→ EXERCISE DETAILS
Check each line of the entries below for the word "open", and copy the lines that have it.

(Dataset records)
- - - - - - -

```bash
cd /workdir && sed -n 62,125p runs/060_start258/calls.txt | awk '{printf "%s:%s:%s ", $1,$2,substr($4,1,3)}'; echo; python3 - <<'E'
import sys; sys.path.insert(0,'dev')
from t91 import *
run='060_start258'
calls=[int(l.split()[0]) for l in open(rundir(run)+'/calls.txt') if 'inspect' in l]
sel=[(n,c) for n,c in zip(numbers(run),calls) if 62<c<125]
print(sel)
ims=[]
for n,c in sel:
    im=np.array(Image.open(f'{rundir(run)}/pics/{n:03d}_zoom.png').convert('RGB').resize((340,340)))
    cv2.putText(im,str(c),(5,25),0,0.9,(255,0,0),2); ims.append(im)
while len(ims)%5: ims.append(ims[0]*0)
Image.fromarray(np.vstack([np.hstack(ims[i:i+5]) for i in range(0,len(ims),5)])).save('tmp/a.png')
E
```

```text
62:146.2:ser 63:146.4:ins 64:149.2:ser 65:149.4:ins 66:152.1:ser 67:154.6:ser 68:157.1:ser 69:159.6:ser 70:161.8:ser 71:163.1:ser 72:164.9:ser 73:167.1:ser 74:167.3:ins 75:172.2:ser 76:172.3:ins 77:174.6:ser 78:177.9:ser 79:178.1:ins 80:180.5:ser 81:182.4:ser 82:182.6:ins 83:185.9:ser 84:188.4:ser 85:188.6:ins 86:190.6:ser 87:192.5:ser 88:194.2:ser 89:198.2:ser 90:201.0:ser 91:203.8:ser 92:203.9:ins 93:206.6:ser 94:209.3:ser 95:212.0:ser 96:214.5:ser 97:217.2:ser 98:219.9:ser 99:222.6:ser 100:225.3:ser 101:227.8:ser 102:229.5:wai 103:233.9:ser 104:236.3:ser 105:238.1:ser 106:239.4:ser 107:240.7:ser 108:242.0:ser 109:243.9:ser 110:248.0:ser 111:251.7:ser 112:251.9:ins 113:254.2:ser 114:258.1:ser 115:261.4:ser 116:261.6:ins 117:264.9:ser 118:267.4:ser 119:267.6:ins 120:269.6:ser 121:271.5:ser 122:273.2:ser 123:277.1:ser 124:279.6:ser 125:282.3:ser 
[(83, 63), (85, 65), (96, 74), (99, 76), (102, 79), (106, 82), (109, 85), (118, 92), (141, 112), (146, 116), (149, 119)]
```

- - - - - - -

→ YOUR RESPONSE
calls=[int(l.split()[0]) for l in open(rundir(run)+'/calls.txt') if 'inspect' in l]
    im=np.array(Image.open(f'{rundir(run)}/pics/{n:03d}_zoom.png').convert('RGB').resize((340,340)))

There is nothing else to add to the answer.